Image: Pello Irazu, híbridos extraordinarios
Sin título, 2013
La nueva sala, de dimensiones menores, tiene ciertas reminiscencias del extraordinario espacio de la calle Larrabide de Pamplona, como la altitud de los techos y cierto juego en el recorrido de apariciones y descubrimiento de "lugares", que Irazu ha aprovechado lúcidamente.
Vista de la exposición
Hay en el quehacer de Pello Irazu, profundamente cimentado, una noción subyacente que desde siempre me ha fascinado: la importancia de la percepción que tenemos de las cosas.

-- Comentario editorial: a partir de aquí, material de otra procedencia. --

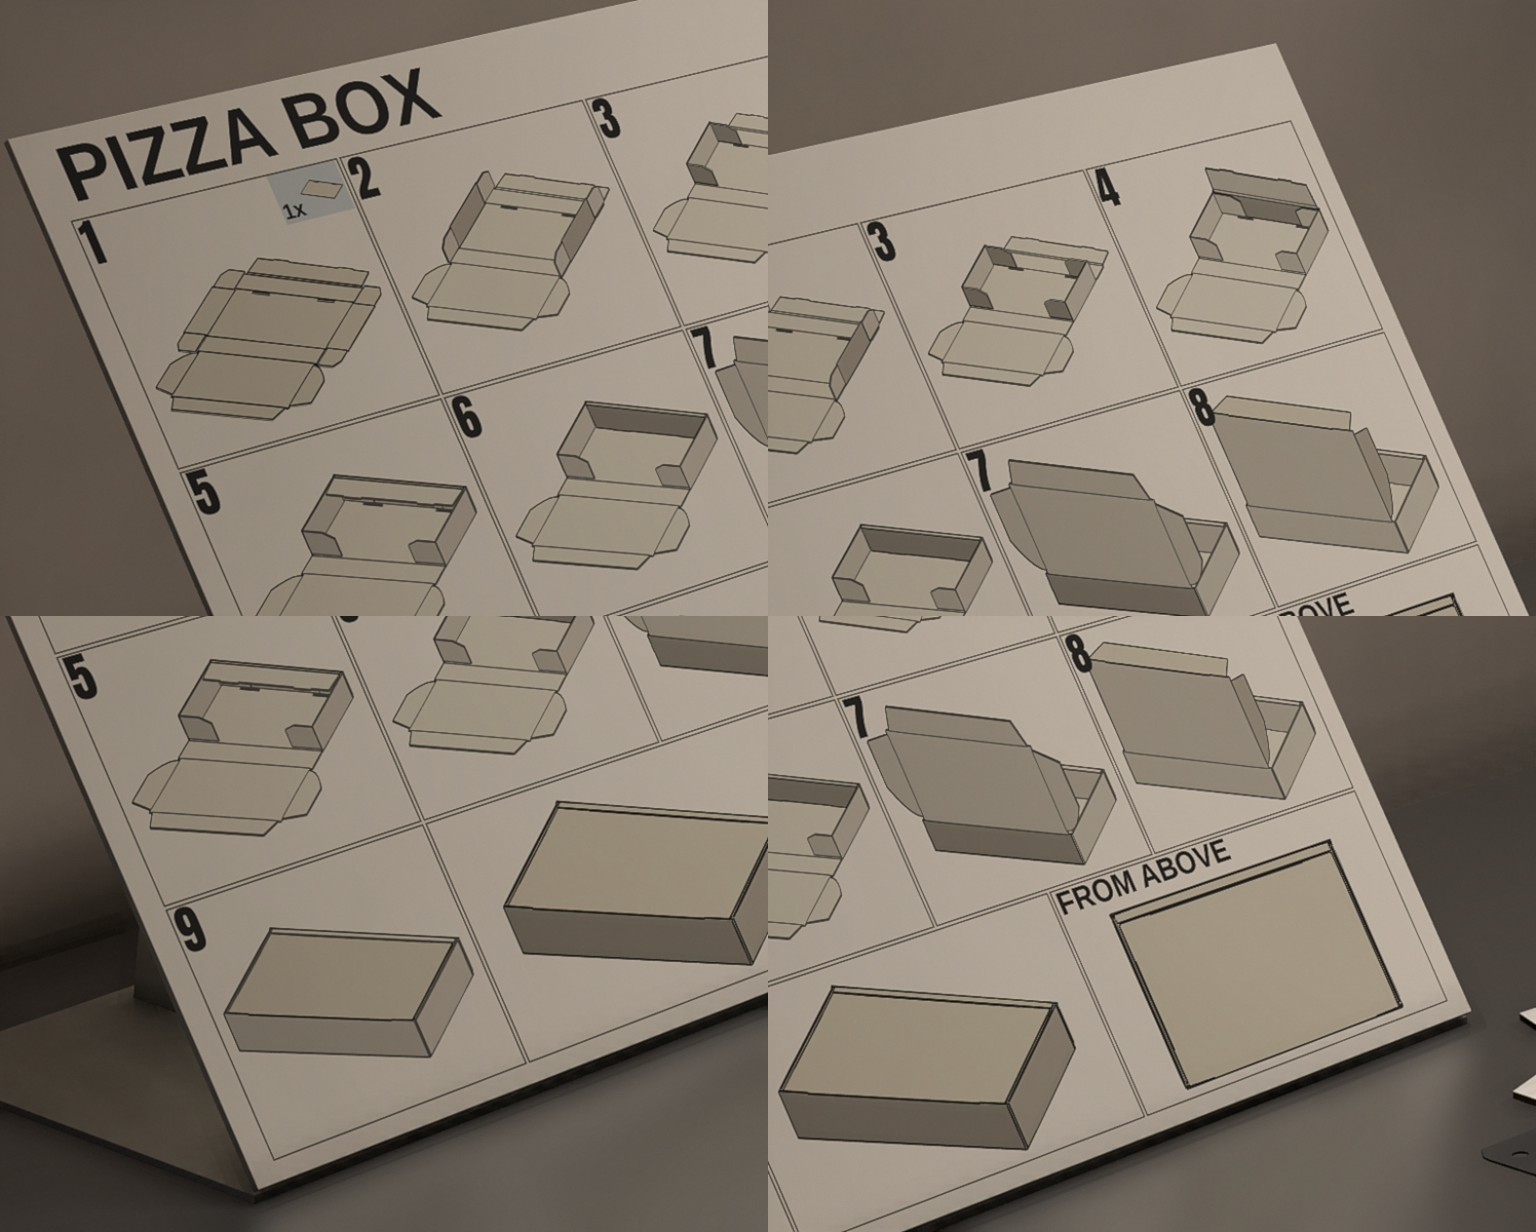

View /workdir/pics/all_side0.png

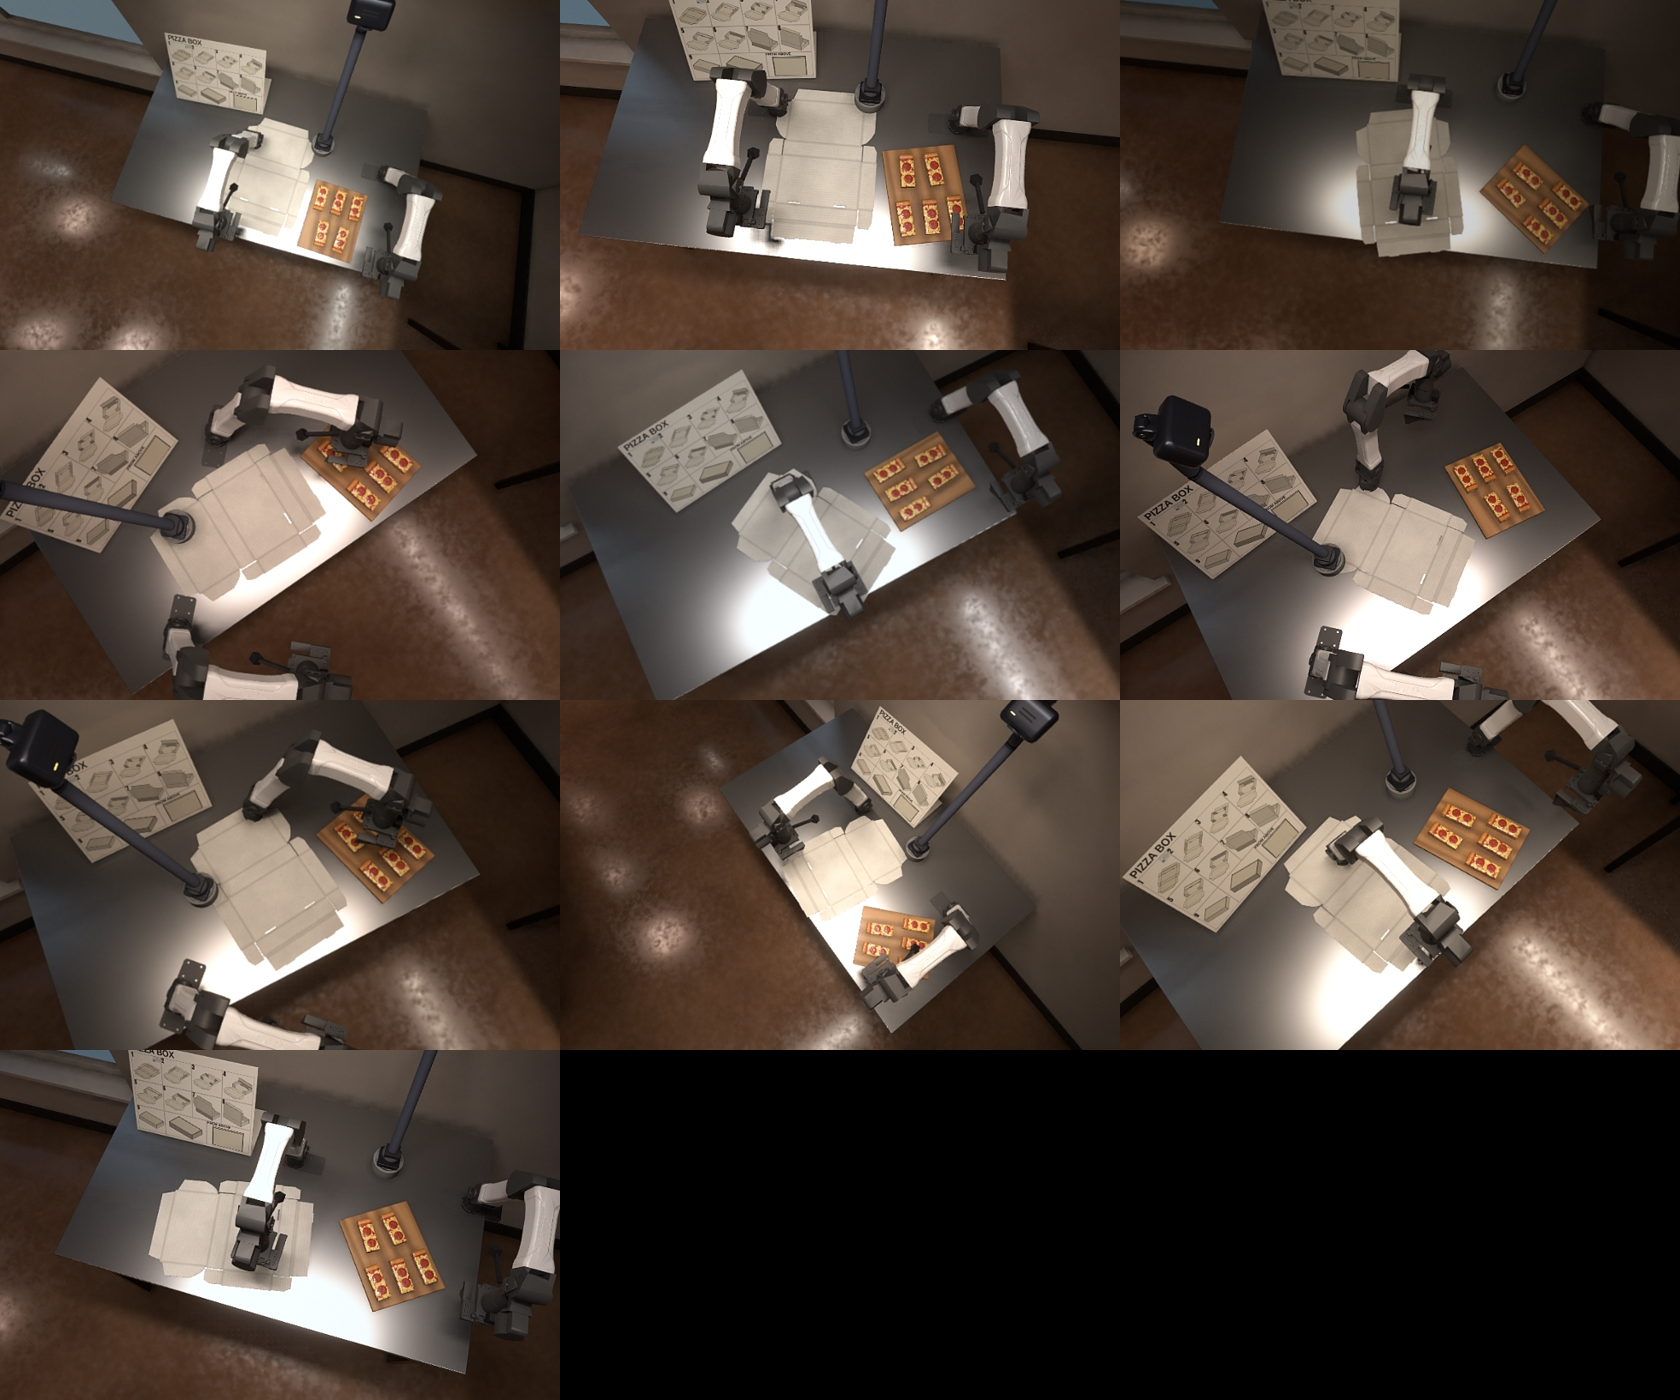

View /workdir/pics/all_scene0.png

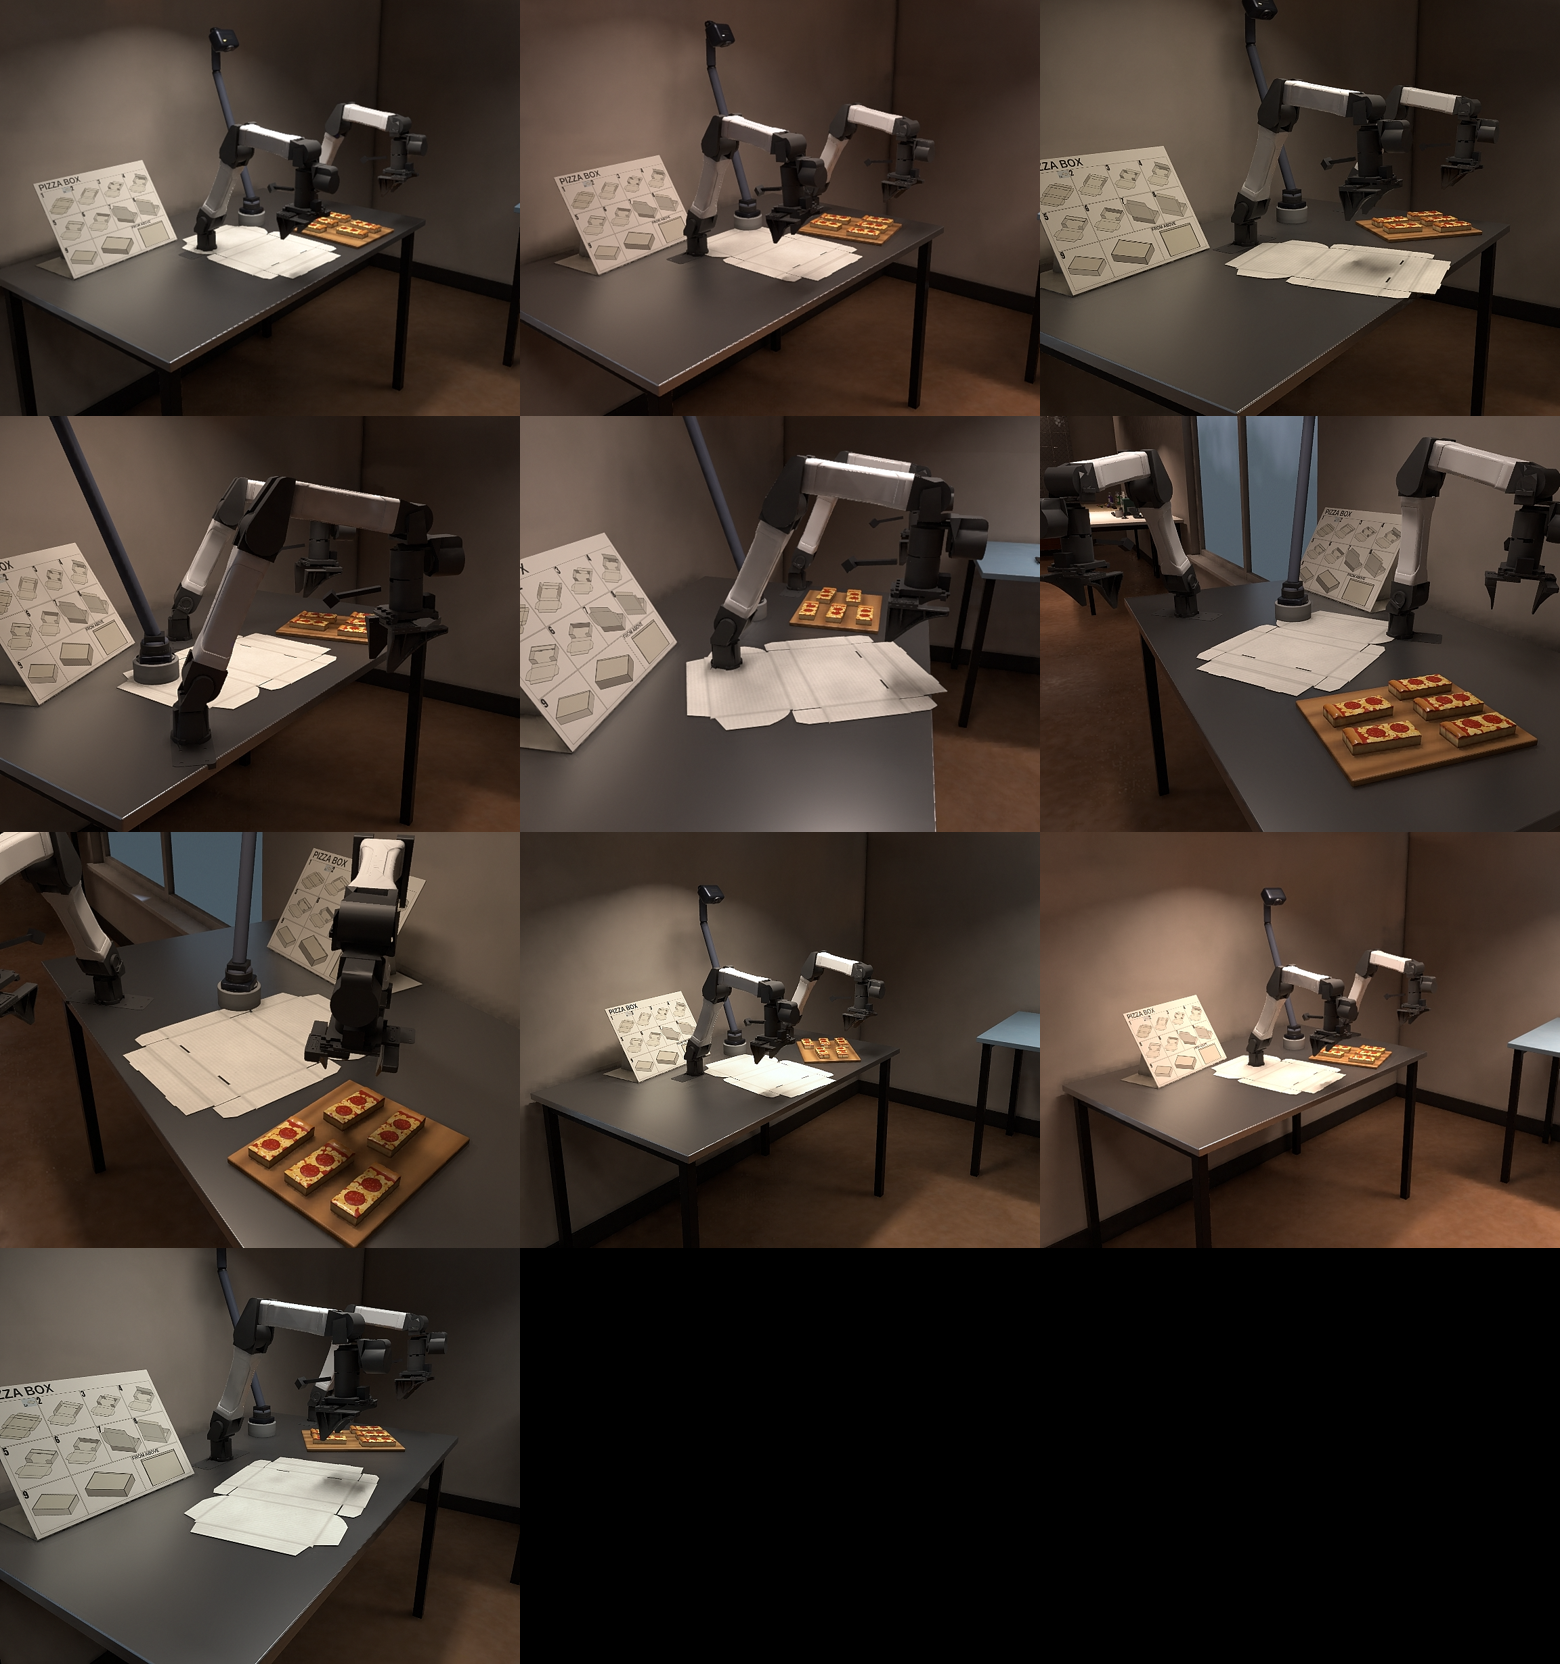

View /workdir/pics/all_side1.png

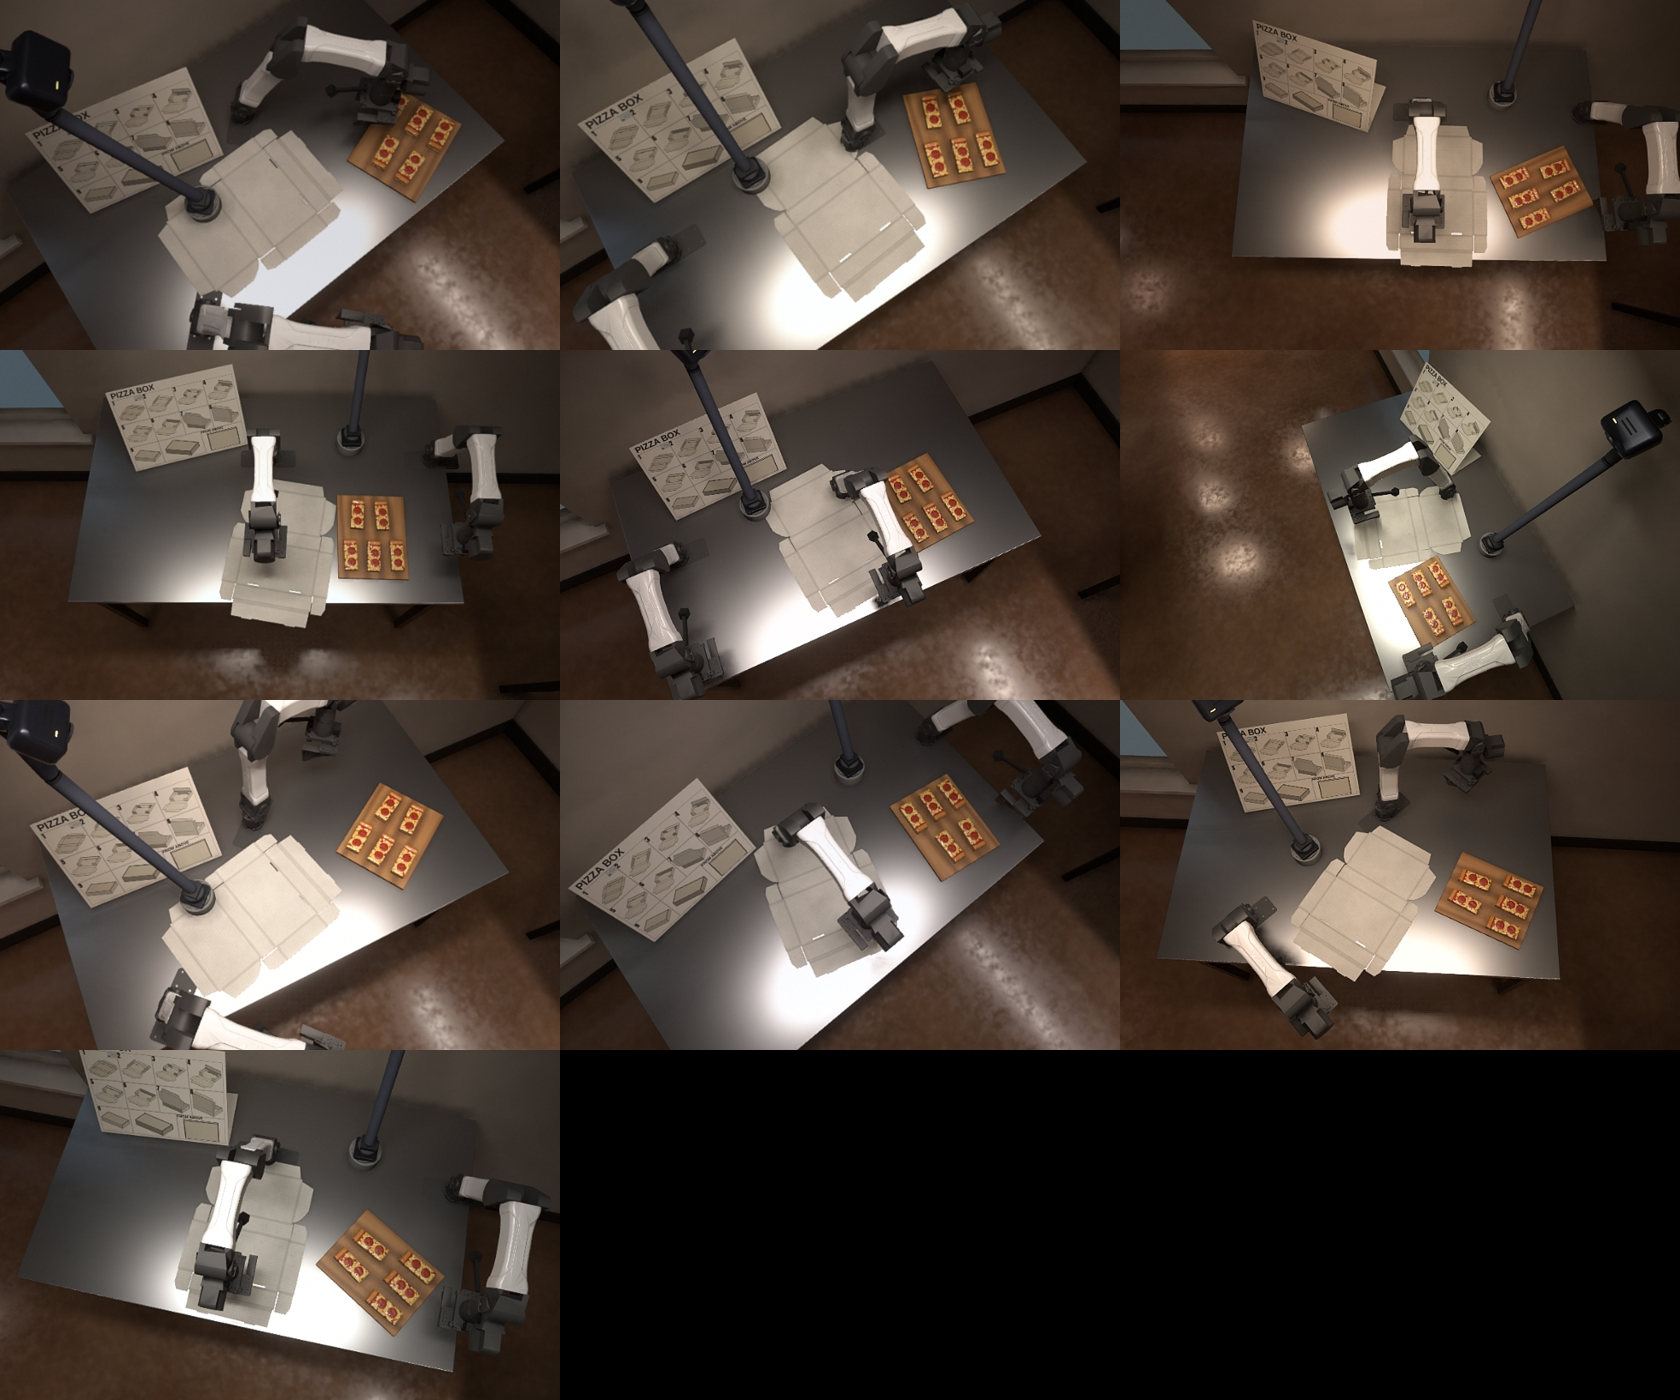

Justo ese juego, la diferencia entre la percepción de la realidad y lo real posible, lo vemos en la impresionante pieza colgante, Sin título, 2013, pensada específicamente para el hueco de la escalera de la galería, que nos confunde en una paradójica sensación: la de que podría desplomarse a la vez que parece "subir" ante nuestros ojos. También en los grandes papeles de la serie Summer Rain que cuelgan en la primera sala.
Pero quizás sea en Nowhere Land, 2012, donde mejor se muestren todas esas alteraciones de la percepción que hacen que nos cuestionemos el sentido de la realidad. Aquí, la extrañeza y conjunción de los materiales, la réplica de la imagen en el espejo y lo que el espejo deja ver de lo no visible, construyendo con ello una sólida imagen única, contribuye a la construcción de un objeto, (un híbrido diría el artista) tan anómalamente bello como poco convencional como escultura.